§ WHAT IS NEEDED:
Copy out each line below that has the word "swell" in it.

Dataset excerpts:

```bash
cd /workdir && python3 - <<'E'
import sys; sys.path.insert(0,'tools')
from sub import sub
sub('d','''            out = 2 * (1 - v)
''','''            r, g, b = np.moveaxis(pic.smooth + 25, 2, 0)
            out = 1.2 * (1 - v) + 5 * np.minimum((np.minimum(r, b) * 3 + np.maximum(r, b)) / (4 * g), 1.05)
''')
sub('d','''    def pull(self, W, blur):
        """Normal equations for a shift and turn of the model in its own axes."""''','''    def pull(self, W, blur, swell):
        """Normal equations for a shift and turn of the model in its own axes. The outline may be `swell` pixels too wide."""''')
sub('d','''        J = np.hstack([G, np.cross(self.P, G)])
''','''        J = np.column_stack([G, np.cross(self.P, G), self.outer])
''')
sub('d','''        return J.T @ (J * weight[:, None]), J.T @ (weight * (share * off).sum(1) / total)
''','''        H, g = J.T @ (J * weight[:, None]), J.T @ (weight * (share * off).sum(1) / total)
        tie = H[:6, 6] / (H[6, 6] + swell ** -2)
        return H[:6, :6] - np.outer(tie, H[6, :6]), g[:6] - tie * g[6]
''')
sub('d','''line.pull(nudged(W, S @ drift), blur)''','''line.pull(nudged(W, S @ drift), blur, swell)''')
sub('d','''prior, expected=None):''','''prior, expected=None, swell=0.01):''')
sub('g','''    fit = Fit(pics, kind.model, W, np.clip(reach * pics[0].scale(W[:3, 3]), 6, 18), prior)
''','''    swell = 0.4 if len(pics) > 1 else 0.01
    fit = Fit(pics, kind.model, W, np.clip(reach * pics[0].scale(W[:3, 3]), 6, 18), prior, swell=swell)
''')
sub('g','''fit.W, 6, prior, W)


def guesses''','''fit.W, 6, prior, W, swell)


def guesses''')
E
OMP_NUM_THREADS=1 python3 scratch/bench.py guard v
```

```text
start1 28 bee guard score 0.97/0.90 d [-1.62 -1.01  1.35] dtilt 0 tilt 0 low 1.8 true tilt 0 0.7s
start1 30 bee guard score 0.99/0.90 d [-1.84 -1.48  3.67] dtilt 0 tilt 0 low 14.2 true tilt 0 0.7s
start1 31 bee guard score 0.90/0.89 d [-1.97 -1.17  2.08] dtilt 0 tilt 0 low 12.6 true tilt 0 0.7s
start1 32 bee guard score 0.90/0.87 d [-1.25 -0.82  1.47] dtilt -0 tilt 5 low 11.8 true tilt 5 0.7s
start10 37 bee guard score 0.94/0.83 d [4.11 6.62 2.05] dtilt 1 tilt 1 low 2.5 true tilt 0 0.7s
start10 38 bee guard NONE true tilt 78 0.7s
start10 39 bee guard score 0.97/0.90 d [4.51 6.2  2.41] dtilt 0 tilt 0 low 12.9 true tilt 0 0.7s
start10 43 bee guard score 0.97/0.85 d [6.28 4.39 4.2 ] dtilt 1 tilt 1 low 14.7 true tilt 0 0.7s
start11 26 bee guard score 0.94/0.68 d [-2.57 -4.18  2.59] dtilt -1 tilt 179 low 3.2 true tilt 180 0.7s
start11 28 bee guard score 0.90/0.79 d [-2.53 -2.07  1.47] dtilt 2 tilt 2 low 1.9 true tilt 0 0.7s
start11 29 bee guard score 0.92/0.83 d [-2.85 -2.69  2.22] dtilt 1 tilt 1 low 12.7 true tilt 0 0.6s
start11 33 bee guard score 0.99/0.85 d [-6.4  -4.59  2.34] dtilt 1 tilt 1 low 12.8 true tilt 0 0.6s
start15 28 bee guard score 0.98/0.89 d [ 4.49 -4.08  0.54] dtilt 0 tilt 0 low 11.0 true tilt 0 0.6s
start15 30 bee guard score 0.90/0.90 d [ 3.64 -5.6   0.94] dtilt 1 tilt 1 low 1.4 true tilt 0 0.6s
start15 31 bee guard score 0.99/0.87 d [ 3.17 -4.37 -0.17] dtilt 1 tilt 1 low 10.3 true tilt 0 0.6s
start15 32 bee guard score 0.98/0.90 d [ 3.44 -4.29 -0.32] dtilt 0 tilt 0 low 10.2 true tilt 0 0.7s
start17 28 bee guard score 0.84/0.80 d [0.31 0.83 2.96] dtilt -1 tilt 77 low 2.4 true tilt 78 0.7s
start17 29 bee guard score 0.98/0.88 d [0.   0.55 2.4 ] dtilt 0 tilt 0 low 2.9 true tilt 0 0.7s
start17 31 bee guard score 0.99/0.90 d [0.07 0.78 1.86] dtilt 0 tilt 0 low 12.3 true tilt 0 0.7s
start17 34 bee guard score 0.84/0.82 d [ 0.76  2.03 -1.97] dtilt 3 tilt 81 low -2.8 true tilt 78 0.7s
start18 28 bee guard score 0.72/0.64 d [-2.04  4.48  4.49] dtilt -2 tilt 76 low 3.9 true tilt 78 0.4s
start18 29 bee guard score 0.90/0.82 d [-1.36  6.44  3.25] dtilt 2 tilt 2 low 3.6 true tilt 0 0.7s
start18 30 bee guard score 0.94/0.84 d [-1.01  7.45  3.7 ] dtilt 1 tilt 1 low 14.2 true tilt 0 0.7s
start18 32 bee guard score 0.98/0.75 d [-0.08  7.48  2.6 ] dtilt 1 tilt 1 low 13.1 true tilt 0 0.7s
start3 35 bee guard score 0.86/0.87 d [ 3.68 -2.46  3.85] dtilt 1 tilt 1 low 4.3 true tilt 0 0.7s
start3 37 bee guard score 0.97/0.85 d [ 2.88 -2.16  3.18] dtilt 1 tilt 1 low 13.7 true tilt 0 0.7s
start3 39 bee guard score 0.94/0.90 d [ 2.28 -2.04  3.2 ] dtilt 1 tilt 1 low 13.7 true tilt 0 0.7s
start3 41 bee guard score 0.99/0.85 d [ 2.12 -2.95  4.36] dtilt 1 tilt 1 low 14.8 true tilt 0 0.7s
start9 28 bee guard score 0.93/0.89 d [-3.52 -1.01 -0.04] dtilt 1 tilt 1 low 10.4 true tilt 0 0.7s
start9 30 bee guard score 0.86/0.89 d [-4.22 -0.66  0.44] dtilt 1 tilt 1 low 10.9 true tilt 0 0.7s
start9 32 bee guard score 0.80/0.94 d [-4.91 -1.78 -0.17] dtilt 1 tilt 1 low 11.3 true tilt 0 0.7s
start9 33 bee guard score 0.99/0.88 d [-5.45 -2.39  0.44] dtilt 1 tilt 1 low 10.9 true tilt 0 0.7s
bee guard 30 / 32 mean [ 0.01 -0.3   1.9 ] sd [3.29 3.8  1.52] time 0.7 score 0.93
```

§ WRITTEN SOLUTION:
        """Normal equations for a shift and turn of the model in its own axes."""''','''    def pull(self, W, blur, swell):
        """Normal equations for a shift and turn of the model in its own axes. The outline may be `swell` pixels too wide."""''')
        tie = H[:6, 6] / (H[6, 6] + swell ** -2)
sub('d','''line.pull(nudged(W, S @ drift), blur)''','''line.pull(nudged(W, S @ drift), blur, swell)''')
sub('d','''prior, expected=None):''','''prior, expected=None, swell=0.01):''')
''','''    swell = 0.4 if len(pics) > 1 else 0.01
    fit = Fit(pics, kind.model, W, np.clip(reach * pics[0].scale(W[:3, 3]), 6, 18), prior, swell=swell)
def guesses''','''fit.W, 6, prior, W, swell)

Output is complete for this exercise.